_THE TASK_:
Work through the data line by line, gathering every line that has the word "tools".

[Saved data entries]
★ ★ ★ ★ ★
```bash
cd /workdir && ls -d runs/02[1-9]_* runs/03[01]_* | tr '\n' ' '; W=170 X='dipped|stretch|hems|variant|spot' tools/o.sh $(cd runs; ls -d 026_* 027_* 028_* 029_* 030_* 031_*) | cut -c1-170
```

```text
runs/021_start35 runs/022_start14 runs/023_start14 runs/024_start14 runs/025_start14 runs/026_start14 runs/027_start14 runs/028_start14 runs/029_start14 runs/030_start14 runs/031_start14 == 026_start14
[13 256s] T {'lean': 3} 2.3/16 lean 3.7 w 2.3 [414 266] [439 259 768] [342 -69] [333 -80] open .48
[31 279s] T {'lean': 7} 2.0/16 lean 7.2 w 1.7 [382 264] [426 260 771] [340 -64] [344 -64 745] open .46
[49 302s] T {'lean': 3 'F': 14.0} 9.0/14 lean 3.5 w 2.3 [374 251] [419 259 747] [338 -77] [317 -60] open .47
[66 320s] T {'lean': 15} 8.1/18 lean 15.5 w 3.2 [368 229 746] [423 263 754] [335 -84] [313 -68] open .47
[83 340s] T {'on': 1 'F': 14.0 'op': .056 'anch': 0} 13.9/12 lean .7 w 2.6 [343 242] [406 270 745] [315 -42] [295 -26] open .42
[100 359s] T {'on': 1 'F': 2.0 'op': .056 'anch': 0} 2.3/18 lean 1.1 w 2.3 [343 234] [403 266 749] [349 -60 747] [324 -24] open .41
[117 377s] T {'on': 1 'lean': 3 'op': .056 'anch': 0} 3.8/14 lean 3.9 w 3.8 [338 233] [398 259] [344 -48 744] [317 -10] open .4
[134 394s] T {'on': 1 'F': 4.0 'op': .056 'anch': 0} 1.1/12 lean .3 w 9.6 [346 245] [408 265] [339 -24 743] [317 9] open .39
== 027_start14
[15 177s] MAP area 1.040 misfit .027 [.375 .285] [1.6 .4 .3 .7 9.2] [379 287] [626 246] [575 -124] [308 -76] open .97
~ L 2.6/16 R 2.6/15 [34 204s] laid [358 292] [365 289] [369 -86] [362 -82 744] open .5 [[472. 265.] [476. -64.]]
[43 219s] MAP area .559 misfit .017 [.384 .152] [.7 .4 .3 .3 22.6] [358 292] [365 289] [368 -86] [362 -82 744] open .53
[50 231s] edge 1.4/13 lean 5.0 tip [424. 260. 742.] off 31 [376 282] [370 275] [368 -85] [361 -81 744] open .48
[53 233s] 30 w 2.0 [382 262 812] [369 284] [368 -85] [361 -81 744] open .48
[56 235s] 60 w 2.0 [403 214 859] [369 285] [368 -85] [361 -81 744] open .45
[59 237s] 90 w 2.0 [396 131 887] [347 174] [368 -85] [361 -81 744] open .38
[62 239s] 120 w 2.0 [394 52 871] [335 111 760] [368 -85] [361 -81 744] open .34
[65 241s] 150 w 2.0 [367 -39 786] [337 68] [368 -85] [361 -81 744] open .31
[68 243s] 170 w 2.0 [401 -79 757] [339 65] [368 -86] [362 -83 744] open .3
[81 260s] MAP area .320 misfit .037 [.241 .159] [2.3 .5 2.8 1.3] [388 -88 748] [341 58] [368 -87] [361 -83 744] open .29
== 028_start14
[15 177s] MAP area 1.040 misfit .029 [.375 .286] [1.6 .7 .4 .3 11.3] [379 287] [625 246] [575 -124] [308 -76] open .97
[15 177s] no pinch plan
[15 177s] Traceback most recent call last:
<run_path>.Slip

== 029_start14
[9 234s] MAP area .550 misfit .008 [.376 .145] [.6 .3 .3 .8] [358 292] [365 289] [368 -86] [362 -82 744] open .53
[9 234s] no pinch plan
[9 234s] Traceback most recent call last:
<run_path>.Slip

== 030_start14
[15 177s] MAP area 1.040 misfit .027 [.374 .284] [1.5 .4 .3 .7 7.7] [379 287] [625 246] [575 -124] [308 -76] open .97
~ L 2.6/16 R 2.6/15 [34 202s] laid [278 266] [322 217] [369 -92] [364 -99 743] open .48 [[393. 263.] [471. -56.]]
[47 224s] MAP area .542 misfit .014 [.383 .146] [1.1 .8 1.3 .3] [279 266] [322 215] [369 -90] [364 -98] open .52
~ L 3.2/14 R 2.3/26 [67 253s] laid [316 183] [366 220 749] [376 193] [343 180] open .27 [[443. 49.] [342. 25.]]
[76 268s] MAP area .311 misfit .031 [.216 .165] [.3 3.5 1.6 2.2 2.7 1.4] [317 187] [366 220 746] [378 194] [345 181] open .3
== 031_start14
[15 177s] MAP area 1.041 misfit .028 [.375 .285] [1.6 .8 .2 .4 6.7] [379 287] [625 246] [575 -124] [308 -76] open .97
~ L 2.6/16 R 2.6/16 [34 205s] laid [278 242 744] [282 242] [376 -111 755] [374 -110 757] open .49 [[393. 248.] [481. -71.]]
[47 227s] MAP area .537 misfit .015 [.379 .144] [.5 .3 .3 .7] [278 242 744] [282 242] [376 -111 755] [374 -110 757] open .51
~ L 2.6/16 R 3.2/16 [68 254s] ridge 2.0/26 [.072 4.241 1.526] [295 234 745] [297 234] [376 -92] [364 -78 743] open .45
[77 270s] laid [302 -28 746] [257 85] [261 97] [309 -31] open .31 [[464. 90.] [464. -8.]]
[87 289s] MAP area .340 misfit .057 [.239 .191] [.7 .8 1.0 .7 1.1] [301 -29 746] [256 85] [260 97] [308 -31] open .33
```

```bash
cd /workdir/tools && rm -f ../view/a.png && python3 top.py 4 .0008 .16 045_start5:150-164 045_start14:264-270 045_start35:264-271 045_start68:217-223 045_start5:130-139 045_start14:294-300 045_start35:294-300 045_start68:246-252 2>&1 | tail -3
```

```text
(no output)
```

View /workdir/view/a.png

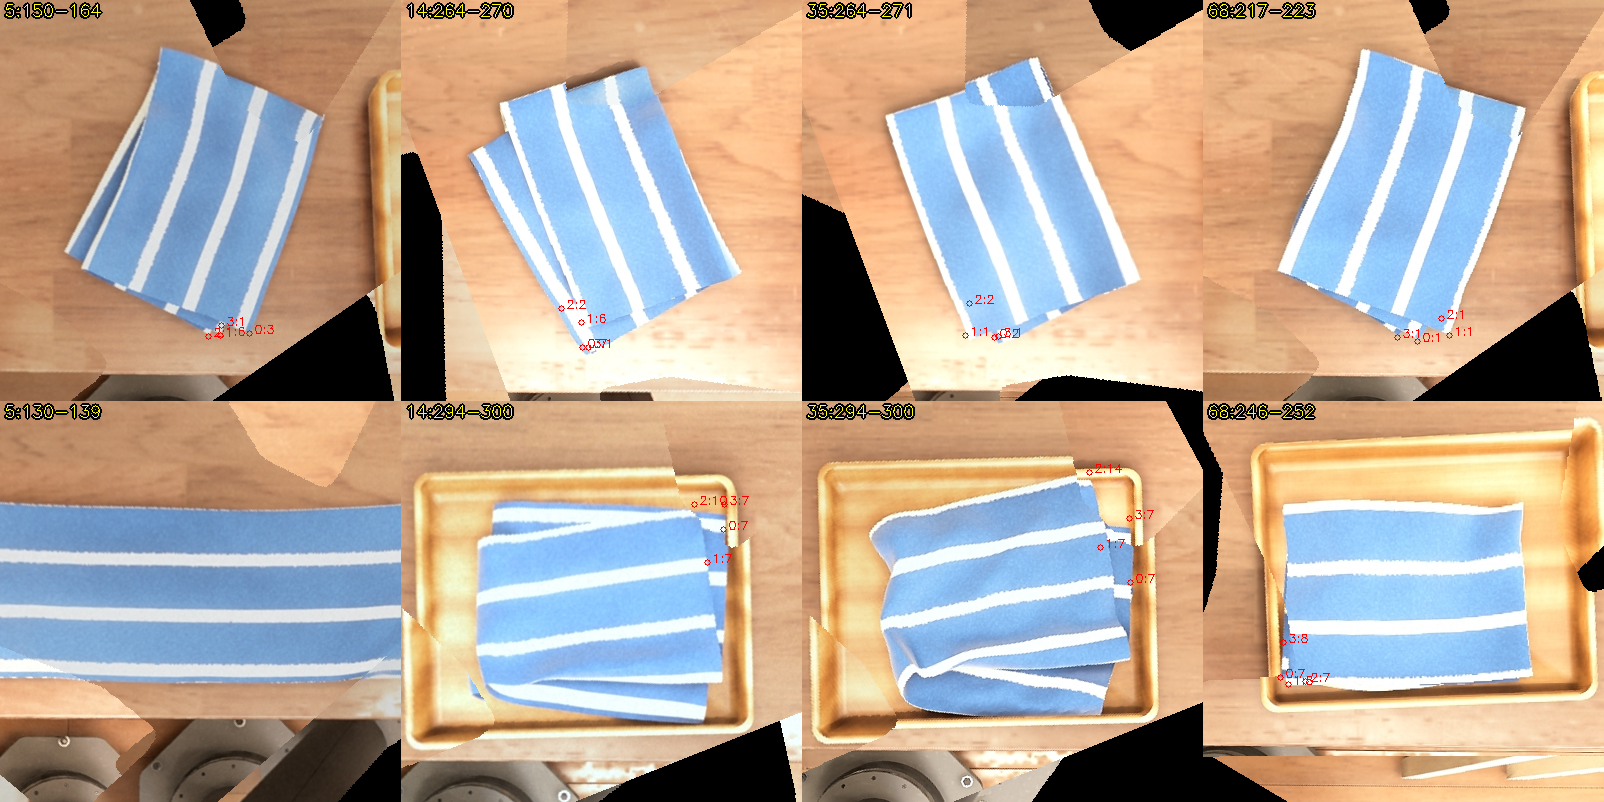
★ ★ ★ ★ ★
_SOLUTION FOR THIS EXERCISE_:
cd /workdir && ls -d runs/02[1-9]_* runs/03[01]_* | tr '\n' ' '; W=170 X='dipped|stretch|hems|variant|spot' tools/o.sh $(cd runs; ls -d 026_* 027_* 028_* 029_* 030_* 031_*) | cut -c1-170
cd /workdir/tools && rm -f ../view/a.png && python3 top.py 4 .0008 .16 045_start5:150-164 045_start14:264-270 045_start35:264-271 045_start68:217-223 045_start5:130-139 045_start14:294-300 045_start35:294-300 045_start68:246-252 2>&1 | tail -3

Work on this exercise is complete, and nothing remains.